Antes, este procedimento era inverso e respeitava a lei de licitações
federal 8.666/93.
Com a nova lei, as três empresas que oferecerem o menor preço
serão classificadas e o restante sairá da concorrência.
Se a primeira empresa estiver habilitada vencerá a licitação,
se não estiver, a segunda vencerá, ou a terceira,
caso a segunda tenha problemas.
Críticas à lei
As novas regras não agradaram ao Sindicato da Indústria
da Construção Civil do Estado de São Paulo
(Sinduscon-SP). “Essa lei veio para modificar uma lei federal
e nós não concordamos com isso”, afirmou o vice-presidente
da entidade, Luiz Antônio Messias.
Segundo ele, não dá para pegar um ponto isolado da
legislação e modificar. Tem vários outros aspectos
da Lei de Licitações 8.666/93 que podem ser discutidos.

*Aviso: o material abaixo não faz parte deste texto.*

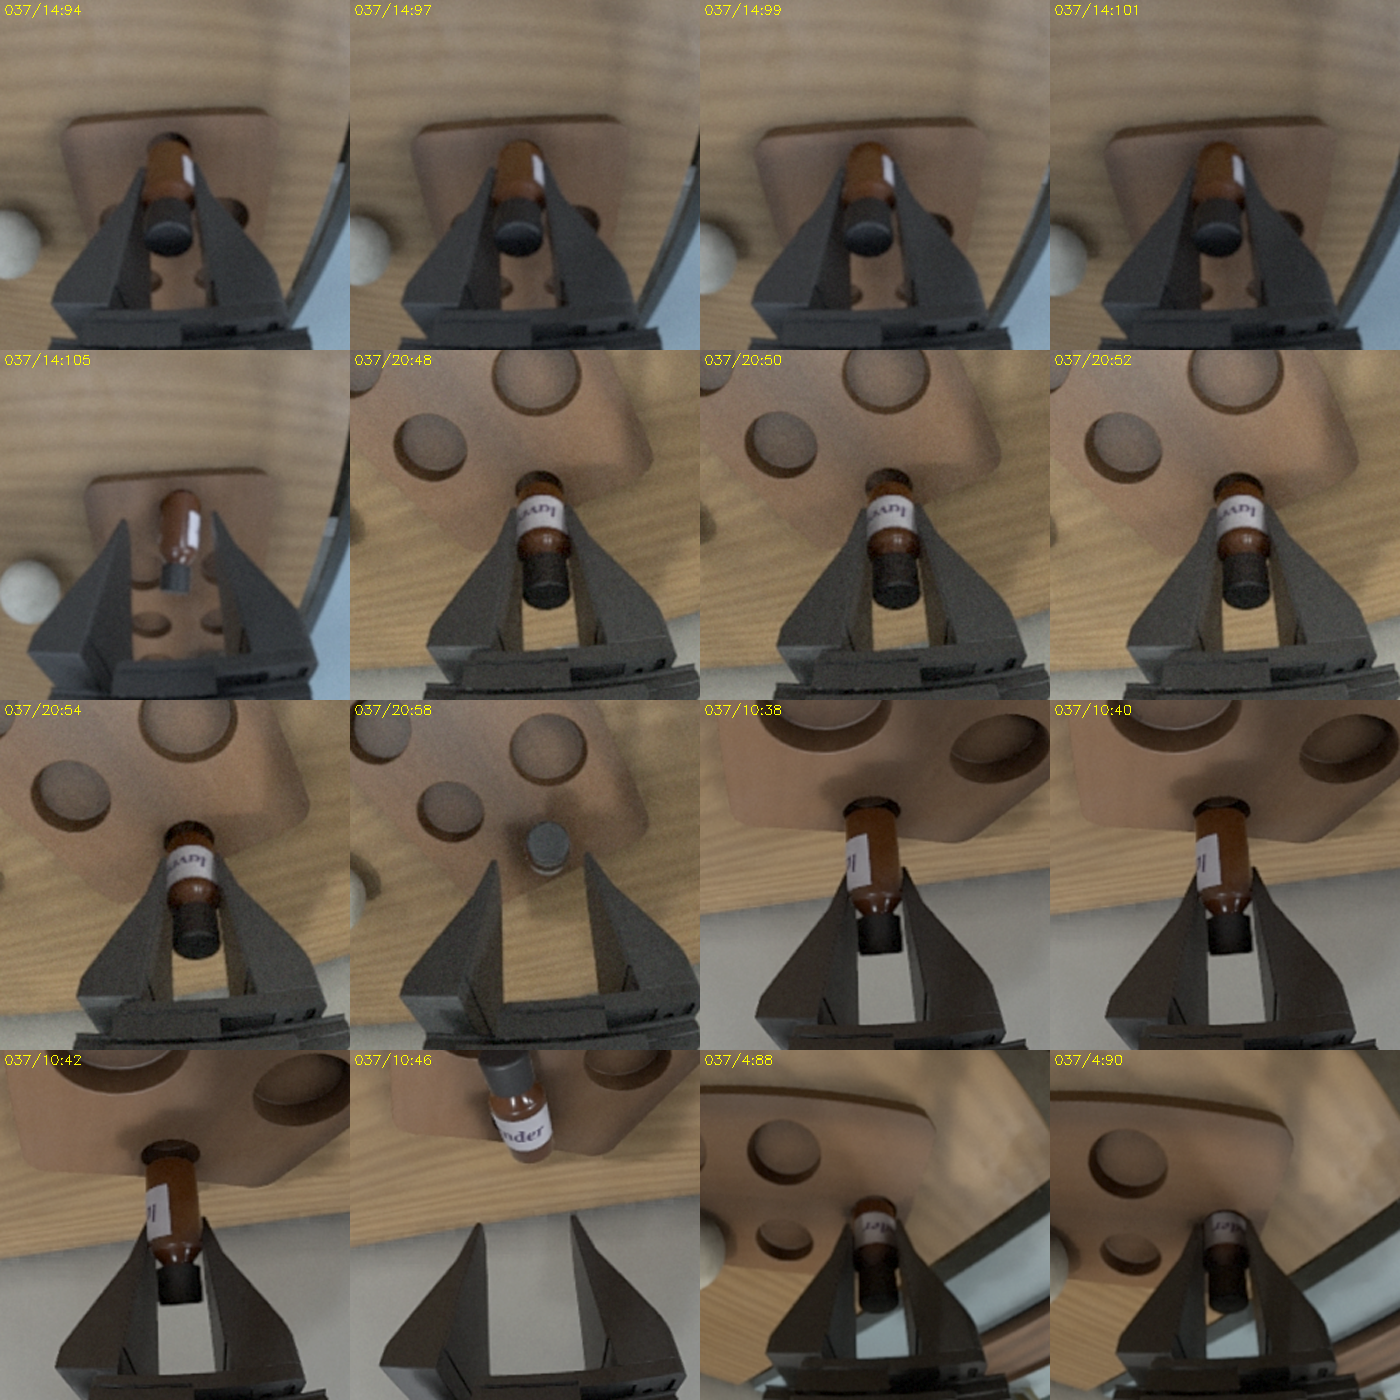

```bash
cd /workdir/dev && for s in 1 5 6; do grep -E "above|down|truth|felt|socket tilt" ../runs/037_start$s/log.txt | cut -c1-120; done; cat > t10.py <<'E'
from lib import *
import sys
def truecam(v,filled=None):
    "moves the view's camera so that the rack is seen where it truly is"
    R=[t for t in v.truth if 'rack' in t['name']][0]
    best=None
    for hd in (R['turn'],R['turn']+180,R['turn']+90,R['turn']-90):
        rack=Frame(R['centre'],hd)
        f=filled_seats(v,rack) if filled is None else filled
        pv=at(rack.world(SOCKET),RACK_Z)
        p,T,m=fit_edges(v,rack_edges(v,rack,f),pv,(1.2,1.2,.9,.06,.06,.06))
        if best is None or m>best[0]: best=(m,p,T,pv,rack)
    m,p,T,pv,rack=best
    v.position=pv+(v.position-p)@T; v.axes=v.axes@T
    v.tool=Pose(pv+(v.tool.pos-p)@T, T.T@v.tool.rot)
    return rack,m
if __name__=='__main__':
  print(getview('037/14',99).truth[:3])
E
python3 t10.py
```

“Esta lei já existe há 10 anos. Temos de avaliar
o que pode ser modificado e não cada município criar
lei para aquilo que não lhe agrada”, afirmou.
O Sinduscon-SP e outras entidades do setor tomarão iniciativa
para contestar a nova lei. Apesar de a prefeitura alegar que com
as mudanças o processo das concorrências será
abreviado, o Sinduscon acredita que irá demorar mais. “Se
uma empresa vencer em primeiro lugar na avaliação
das propostas financeiras, mas for barrada na análise das
habilitações, entrará com uma ação
na justiça para brecar esta licitação até
estar apta a assinar o contrato”, disse.